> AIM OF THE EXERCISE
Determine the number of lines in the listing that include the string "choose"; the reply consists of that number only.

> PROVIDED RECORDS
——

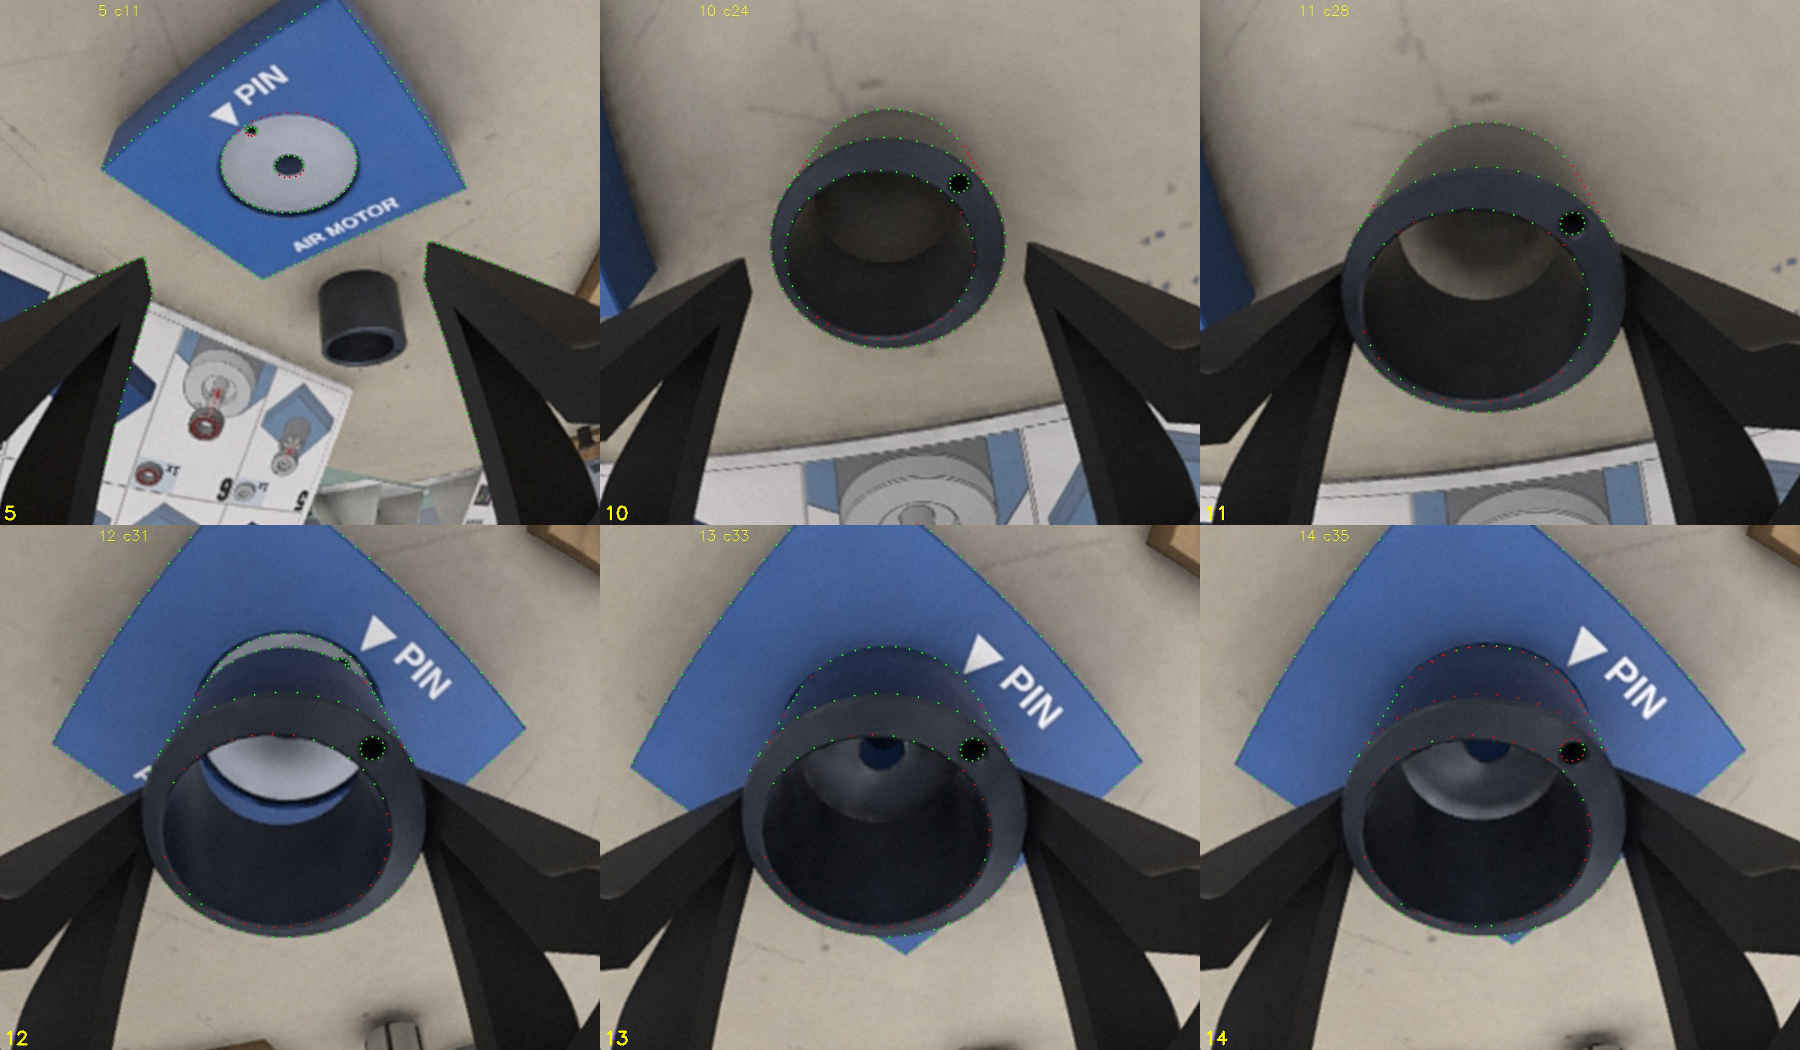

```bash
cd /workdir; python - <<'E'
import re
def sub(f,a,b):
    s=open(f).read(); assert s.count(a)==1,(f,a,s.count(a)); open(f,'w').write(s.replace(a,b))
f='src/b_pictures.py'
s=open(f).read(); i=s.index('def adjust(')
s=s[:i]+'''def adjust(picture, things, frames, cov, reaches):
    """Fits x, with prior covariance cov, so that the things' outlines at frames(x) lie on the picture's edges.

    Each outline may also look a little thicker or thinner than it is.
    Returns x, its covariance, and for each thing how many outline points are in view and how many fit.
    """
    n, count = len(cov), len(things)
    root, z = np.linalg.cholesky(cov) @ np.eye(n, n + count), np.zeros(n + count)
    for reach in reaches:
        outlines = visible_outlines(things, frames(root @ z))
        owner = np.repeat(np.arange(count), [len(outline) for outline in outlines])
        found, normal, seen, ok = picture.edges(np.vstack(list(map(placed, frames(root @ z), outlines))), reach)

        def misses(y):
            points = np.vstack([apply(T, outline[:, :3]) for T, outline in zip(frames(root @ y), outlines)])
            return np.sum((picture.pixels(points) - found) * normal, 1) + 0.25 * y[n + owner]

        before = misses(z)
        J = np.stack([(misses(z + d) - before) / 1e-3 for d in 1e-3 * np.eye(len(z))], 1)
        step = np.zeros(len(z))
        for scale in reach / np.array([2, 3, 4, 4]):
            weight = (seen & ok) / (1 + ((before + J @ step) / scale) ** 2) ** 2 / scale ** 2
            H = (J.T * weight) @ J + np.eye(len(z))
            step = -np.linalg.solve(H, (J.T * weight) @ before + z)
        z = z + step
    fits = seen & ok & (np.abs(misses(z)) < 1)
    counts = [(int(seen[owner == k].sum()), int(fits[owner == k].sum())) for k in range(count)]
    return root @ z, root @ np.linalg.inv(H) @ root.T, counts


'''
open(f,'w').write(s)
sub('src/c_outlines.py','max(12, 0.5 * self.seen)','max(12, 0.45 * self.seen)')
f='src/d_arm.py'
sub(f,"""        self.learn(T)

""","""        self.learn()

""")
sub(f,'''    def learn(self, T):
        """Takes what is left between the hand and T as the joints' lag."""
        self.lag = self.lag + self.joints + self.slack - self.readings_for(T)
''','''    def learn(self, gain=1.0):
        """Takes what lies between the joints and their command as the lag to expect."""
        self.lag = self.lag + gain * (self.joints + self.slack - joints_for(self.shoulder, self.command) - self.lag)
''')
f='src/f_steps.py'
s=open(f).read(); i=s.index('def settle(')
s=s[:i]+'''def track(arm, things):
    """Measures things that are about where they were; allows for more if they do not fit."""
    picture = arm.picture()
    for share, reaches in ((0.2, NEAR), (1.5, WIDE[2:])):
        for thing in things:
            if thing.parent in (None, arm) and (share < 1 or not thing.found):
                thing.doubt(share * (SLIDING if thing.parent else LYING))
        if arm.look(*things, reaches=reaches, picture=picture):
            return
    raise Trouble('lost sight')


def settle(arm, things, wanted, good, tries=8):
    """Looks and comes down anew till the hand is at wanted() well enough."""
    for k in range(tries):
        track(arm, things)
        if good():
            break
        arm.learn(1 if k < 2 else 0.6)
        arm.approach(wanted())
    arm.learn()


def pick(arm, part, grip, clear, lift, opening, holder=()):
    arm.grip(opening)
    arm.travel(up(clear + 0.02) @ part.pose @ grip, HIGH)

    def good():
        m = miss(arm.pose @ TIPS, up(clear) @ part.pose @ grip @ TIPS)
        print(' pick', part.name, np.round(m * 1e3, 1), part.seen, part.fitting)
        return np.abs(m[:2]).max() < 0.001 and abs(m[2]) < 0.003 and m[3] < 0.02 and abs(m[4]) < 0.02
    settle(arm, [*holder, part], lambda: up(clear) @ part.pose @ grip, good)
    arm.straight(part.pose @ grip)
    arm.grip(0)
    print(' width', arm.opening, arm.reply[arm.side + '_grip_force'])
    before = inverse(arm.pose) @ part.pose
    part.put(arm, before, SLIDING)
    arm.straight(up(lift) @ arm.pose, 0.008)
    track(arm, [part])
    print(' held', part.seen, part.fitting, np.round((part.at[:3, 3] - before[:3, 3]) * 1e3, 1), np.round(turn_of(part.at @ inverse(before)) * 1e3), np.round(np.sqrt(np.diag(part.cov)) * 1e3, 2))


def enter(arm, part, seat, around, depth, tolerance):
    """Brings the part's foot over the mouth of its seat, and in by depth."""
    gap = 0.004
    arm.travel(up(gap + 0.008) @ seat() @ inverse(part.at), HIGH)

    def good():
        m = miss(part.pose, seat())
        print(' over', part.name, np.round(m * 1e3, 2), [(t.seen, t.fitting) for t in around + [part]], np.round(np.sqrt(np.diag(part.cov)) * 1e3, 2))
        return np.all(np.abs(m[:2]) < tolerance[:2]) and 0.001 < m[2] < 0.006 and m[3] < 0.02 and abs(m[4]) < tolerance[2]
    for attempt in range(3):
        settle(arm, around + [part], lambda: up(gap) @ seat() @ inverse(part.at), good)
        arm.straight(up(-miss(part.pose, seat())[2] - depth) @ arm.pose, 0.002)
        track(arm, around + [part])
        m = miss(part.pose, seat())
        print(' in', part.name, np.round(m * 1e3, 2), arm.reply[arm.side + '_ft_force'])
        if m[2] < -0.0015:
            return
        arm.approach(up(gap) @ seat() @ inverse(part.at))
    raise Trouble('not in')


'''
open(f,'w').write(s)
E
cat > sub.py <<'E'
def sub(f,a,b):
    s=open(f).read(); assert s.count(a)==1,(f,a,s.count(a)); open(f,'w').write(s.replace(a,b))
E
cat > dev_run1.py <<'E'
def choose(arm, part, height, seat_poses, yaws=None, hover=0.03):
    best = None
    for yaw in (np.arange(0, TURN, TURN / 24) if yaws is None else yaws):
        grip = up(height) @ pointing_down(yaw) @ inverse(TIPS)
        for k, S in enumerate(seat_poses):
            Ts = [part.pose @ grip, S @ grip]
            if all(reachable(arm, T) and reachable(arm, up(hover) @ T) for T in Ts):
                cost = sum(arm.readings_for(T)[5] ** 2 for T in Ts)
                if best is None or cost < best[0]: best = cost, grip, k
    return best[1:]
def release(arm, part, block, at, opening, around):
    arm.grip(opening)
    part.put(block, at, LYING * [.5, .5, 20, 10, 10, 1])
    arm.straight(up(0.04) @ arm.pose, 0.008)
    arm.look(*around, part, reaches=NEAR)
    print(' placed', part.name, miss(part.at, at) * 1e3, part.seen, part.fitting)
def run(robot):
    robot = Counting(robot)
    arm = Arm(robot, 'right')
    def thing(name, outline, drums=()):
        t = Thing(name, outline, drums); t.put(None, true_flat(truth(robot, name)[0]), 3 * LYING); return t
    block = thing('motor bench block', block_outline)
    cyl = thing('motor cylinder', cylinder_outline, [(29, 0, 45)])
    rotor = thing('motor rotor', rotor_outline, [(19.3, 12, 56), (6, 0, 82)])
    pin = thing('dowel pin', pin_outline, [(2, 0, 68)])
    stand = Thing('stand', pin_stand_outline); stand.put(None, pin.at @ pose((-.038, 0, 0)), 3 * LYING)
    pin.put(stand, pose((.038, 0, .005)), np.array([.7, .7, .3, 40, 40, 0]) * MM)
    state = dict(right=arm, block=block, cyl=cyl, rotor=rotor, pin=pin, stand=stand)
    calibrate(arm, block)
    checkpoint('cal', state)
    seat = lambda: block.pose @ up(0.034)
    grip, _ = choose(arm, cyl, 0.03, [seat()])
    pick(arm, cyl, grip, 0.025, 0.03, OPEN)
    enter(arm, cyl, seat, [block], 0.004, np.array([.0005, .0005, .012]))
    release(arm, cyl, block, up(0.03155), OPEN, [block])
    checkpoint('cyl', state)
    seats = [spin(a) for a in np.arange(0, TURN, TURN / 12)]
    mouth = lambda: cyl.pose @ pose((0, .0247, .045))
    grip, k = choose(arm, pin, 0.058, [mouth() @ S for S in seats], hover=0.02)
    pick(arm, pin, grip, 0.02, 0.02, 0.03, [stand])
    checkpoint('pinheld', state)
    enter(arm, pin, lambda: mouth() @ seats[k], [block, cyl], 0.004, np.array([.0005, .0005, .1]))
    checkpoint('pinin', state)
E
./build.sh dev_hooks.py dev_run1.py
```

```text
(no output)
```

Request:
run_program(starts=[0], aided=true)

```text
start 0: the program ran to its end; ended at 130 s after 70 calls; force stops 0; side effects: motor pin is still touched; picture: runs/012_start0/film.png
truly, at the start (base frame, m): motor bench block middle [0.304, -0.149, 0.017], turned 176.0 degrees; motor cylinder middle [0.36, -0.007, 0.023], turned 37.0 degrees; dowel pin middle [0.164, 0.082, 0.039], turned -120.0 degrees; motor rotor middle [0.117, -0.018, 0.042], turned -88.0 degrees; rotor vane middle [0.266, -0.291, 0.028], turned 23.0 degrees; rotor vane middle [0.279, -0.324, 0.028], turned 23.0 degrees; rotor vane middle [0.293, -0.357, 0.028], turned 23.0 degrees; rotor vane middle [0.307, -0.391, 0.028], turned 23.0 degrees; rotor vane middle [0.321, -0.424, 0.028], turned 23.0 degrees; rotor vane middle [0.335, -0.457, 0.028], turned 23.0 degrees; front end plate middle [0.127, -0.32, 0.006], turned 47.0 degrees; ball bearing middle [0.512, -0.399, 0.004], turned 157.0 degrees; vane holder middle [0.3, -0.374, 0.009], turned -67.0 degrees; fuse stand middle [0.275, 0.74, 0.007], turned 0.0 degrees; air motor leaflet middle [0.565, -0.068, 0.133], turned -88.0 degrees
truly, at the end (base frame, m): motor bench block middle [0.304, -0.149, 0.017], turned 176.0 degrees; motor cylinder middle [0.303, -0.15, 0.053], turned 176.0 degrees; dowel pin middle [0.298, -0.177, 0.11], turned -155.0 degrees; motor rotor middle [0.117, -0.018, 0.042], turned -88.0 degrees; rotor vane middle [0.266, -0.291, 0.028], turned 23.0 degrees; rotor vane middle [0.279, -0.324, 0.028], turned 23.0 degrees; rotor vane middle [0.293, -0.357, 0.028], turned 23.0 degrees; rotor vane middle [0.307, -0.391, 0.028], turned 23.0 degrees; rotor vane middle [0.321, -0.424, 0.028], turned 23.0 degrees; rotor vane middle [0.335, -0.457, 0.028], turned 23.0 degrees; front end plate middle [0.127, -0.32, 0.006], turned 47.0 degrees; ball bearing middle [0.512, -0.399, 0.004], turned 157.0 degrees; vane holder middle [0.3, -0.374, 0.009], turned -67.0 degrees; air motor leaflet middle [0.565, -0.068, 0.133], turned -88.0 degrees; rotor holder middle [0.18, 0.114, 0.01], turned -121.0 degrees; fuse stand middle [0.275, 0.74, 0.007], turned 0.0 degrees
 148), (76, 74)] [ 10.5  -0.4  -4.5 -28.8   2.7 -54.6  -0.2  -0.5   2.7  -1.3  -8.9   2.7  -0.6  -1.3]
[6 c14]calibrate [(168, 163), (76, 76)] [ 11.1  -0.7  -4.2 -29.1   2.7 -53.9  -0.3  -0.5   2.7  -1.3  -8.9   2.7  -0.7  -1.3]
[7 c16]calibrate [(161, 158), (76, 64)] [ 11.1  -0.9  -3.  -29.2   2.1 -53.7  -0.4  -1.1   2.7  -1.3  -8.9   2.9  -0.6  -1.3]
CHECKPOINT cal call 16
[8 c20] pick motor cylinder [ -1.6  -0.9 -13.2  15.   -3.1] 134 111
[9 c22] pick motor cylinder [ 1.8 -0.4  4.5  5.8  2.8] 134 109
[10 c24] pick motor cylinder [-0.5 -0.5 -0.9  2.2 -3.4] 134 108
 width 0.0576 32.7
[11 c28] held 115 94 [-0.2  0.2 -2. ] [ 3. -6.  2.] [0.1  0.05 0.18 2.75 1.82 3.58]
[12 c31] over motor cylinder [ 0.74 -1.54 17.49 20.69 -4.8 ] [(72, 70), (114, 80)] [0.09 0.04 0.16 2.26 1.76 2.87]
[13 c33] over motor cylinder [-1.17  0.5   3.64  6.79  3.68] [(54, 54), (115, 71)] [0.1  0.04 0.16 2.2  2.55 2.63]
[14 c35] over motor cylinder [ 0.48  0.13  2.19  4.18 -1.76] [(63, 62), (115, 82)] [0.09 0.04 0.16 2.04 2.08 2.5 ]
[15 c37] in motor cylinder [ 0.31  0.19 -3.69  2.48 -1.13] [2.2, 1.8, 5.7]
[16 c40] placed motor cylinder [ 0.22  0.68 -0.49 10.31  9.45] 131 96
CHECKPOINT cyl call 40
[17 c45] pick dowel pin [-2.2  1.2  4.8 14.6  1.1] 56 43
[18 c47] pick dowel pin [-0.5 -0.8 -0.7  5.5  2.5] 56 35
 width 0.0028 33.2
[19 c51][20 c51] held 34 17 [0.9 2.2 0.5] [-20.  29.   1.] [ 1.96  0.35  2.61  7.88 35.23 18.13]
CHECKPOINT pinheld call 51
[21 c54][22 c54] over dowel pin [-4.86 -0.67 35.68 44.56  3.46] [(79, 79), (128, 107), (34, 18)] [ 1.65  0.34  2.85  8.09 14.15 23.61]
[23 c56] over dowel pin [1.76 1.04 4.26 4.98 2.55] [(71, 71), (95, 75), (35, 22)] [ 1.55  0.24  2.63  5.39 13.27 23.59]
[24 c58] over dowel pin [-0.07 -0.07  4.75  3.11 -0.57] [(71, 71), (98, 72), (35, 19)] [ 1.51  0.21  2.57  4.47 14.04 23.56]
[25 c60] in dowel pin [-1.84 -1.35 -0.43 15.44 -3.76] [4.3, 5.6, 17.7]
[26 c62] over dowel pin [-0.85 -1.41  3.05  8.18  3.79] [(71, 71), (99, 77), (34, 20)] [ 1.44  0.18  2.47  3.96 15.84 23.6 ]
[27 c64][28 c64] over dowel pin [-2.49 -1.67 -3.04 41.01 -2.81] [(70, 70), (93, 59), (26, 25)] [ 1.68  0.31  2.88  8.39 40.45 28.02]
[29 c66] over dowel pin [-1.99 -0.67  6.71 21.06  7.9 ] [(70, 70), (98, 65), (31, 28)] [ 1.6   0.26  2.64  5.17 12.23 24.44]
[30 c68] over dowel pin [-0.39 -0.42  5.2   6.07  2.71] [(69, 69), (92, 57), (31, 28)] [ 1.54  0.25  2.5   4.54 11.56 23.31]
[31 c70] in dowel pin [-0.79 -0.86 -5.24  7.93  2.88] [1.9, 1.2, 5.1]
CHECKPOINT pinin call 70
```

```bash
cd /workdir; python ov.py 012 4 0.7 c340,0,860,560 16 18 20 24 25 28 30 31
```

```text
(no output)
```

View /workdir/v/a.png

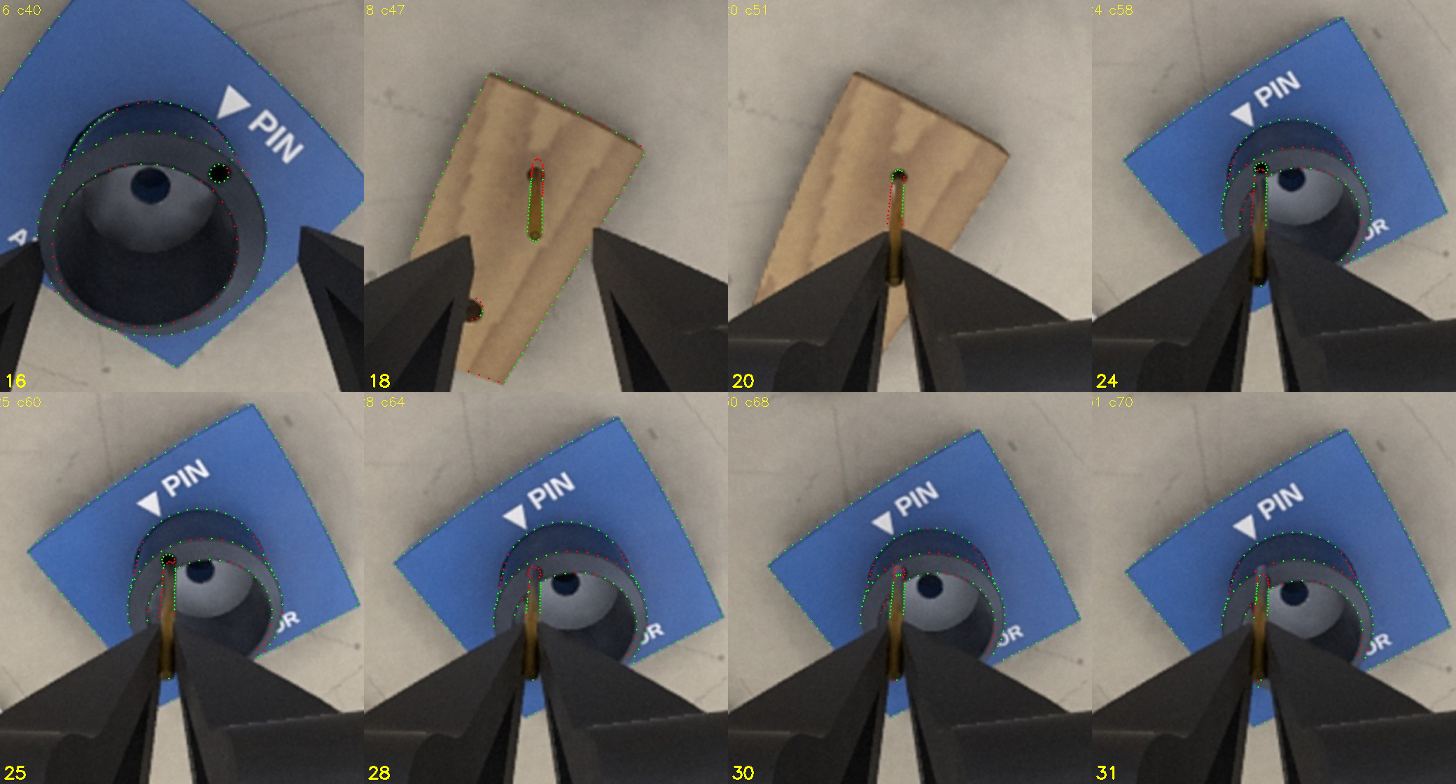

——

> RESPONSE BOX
3